Most of all that is subjective. I can go into the Steam Deck OT right now and preach how I think the NS2 is much better designed. Sure, I can do more with a Steam Deck, but the Switch 2 is - in my case - the better device. I reported that after having purchased a used Steam Deck, tested it and resold it to buy a Switch 2. My reporting that the Steam Deck is too much hassle was met with disdain and a lack of comprehension. All good, I'm happy with my purchase having tested both and deciding what is best in my use case.
It's like eating steak all day and talking about it... it's okay for people. But answer a question why you don't eat it and they will pounce on you because 'you HAVE to tell everyone ALL THE TIME' because people get triggered for different reasons.
I guess I was triggered by reading the same shit on here all the time. Didn't even check who wrote the stuff this time, honestly. Have a couple of free minutes at the desk at work and thought I respond...
No worries though. Everyone has the right to be upset and complain and come into topics to praise theirs... have at it.
 
Rodrigo is a long history of coming in every switch 2 threads to promote steamdexk

You think his post is all innocent but when the guy made an argument that steamdeck is better because you can run cyberpunk 2077 with path tracing on it (hint it's a fucking mess, but he's all for it!) and the irony of calling 30 fps shitshow while his suggestion looks like pixel soup….then my threshold of trust that he's posting with good will is gone down the drain. Want to white knight the troll? Go for it

Fun times. I remember that. :messenger_beaming:
 
Slapping 10nm here like it's a bad thing shows how much people don't understand these technologies and put too much emphasis on a node number
Call it 8nm vs TSMC 5nm, but even the same 7nm nominal process from both in no metric really beats their competition. It is a bit cheaper to build on, sure. It is fair to care about this but as price of the HW increase the more we can care if the vendor smooths some corners.
 
Nvidia does not push high density silicon for their mobile tech
Repeat after me, they will if paid to do so.
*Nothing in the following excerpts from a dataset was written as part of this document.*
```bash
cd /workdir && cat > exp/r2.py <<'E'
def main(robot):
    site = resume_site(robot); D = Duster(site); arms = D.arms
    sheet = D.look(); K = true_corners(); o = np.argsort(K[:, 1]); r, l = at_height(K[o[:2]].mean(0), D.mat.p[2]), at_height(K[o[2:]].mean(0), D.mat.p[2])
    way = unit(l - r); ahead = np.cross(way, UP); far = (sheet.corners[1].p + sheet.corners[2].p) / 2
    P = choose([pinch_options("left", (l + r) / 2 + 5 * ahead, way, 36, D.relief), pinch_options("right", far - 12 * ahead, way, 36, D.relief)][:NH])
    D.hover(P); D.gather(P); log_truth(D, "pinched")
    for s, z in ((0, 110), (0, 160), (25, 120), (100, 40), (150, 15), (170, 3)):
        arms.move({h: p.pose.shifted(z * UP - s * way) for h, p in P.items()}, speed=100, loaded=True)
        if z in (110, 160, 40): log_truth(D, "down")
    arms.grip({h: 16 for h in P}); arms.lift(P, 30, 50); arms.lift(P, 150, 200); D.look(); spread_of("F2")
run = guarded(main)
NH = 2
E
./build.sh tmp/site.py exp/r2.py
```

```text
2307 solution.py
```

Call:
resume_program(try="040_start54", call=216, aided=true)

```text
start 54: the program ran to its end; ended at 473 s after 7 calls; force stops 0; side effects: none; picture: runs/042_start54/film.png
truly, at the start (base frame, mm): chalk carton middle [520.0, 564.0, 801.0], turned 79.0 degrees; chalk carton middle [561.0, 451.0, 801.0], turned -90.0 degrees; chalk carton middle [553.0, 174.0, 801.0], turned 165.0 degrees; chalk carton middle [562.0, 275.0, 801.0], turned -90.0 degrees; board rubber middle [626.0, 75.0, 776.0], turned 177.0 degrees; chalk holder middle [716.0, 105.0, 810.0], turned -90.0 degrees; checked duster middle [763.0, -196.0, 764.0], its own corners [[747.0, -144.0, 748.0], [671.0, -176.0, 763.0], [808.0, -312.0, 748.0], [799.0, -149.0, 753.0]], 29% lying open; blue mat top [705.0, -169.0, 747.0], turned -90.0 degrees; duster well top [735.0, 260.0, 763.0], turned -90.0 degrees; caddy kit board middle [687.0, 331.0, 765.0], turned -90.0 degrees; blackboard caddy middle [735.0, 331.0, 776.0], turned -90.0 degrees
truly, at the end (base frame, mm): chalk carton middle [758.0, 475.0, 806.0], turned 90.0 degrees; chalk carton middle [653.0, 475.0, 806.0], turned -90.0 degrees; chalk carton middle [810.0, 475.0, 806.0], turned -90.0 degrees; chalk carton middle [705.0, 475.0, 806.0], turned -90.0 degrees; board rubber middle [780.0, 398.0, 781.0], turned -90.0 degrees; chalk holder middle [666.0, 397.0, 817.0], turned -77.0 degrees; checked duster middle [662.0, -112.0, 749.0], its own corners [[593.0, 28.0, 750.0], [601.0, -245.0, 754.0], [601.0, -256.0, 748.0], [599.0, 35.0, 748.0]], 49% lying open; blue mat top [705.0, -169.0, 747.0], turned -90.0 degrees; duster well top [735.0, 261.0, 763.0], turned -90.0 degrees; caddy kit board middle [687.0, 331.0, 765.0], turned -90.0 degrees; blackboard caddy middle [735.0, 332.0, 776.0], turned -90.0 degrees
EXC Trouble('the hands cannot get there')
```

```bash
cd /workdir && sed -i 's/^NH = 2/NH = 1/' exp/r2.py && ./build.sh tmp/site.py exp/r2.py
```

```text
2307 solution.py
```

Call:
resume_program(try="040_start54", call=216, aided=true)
Tapeout is 2021, revisions happened afterwards. Tapeout marks the end of design phase, not that it's ready to produce and error free. What does that matter?

AMD allegedly proposed their biggest deal for an APU and it was refused. There's a lot of factors here than a wishlist. True engineers know what I'm talking about.
True engineers apparently are only allowed to praise Nintendo for clearly punching above their weight with a perfect HW design that does not cut corners.

Come on man, nobody is insulting or being aggressive but you keep losing patience (I get it, it happens to everyone) and treat people blatantly like idiots beneath you.
 
You want to produce, MASS produce a chipset and remain low cost
I am not asking them to steal nodes from Apple and compete at that level, not sure why the only choice is either one extreme or the status quo.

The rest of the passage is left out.